Why do white dwarfs blow their tops?
In around 5 billion years, the sun will run out of hydrogen, the fuel necessary for nuclear fusion at its core. The end of this fusion of hydrogen to helium will also cut off the outward radiation pressure that currently supports the sun against the inward push of its own gravity.
The sun’s core will collapse; its outer layers, in which nuclear fusion is still happening, will swell out. This will transform the sun into a red giant, a phase that will see it expand out to the orbit of Mars. This means the inner planets of the solar system, including Earth, will be engulfed.
This red giant phase will last around 1 billion years, which is about 10% of the sun’s total lifetime. During this phase, the sun’s puffed-out outer layers will disperse and cool. The end result will be a smoldering stellar core, or white dwarf, surrounded by a cloud of gas and dust called a planetary nebula (which ironically has nothing to do with planets at all). For the sun, the white dwarf phase will mark the end of its existence.
Other roughly sun-sized stars also transform into white dwarfs, but if they have a binary partner, this may not be the end of their lives. Rather than fading away, some white dwarfs may go out with a bang.
Just like a vampire springing from the grave to feast on the blood of an innocent victim, if a stellar corpse white dwarf is close enough to a companion star (or if that star has swelled up during its own red giant phase) it can begin feeding on its victim’s stellar material.
Matter from this donor star can’t fall directly to the white dwarf’s surface, however, due to the conservation of angular momentum. Rather, it forms a disk between the donor star and the white dwarf, made of material gradually fed to the dense stellar remnant. This accreted matter piles up on the surface of the stellar remnant, increasing the mass of the white dwarf beyond the so-called Chandrasekhar limit, which is equal to 1.4 times the mass of the sun. This represents the mass limit a star must cross to go supernova.

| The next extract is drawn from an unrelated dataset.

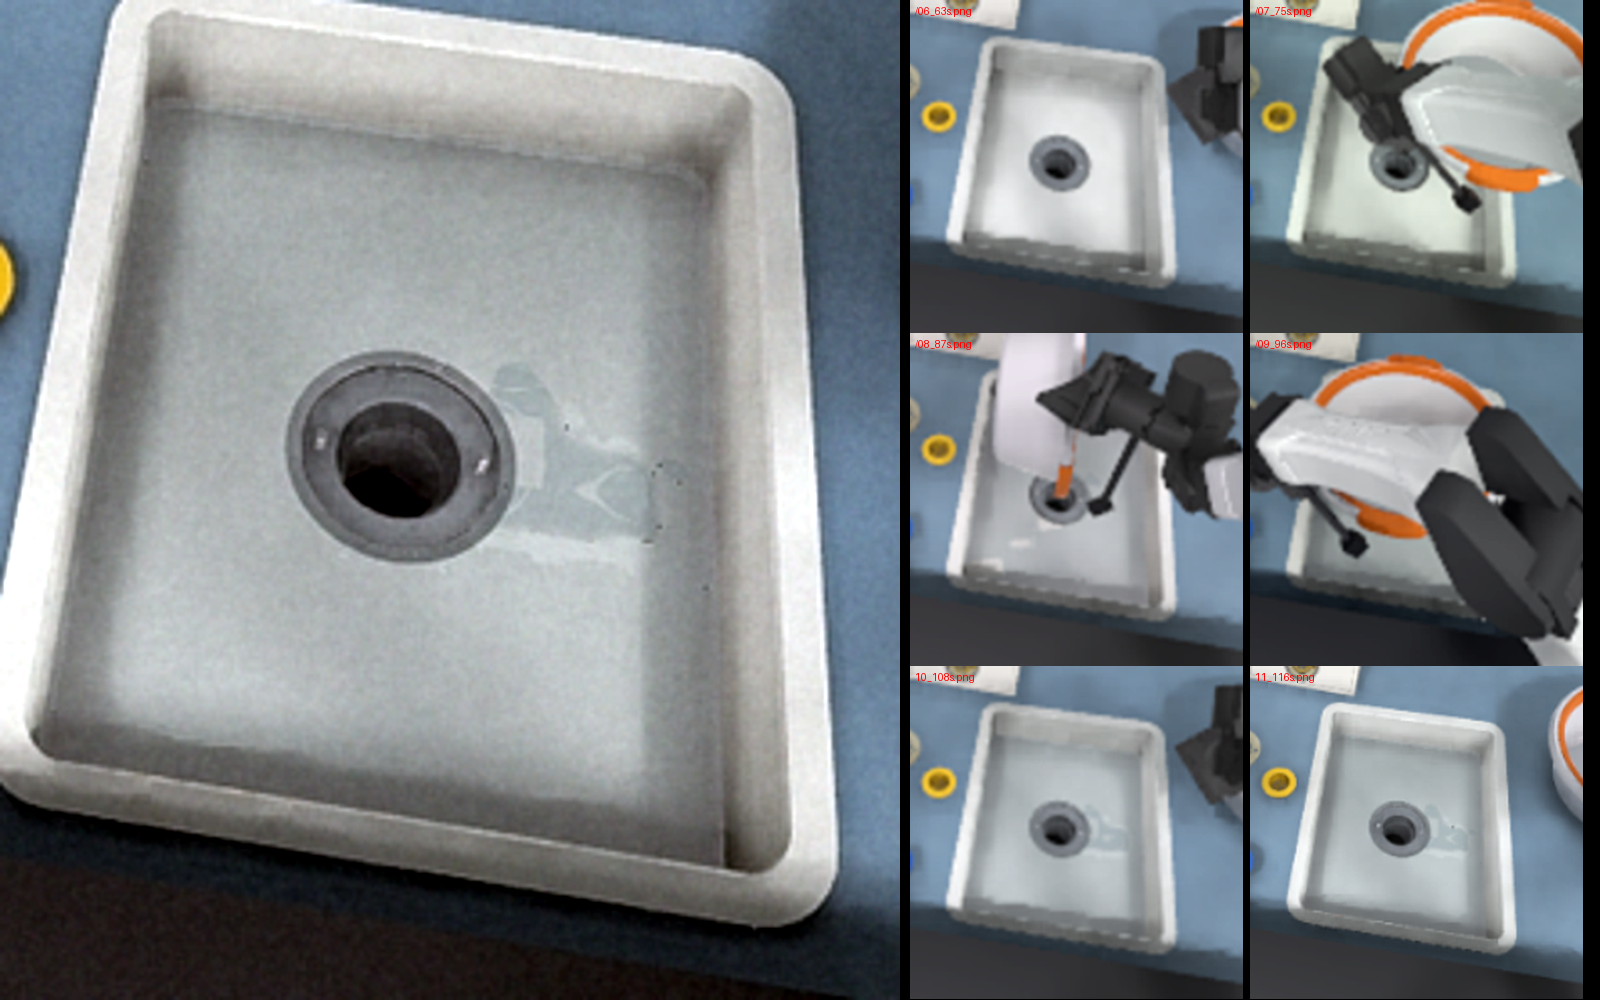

The cannibalistic feeding of a white dwarf on a donor star ultimately gives rise to a runaway thermonuclear explosion: a Type Ia supernova.
One of the major differences between Type Ia supernovas and “core collapse” supernovas, which occur when the cores of massive stars fall in on themselves, crushing down to birth neutron stars or black holes, is that white dwarfs are completely destroyed by the explosion that results from their ravenous feeding.
To better understand this process, the University of Warwick team turned to machine learning. By utilizing this form of AI, the team was able to speed up Type Ia supernova simulations, which traditionally take a great deal of time and a vast amount of computing power. Typically, one model might take between 10 and 90 minutes, the team explained.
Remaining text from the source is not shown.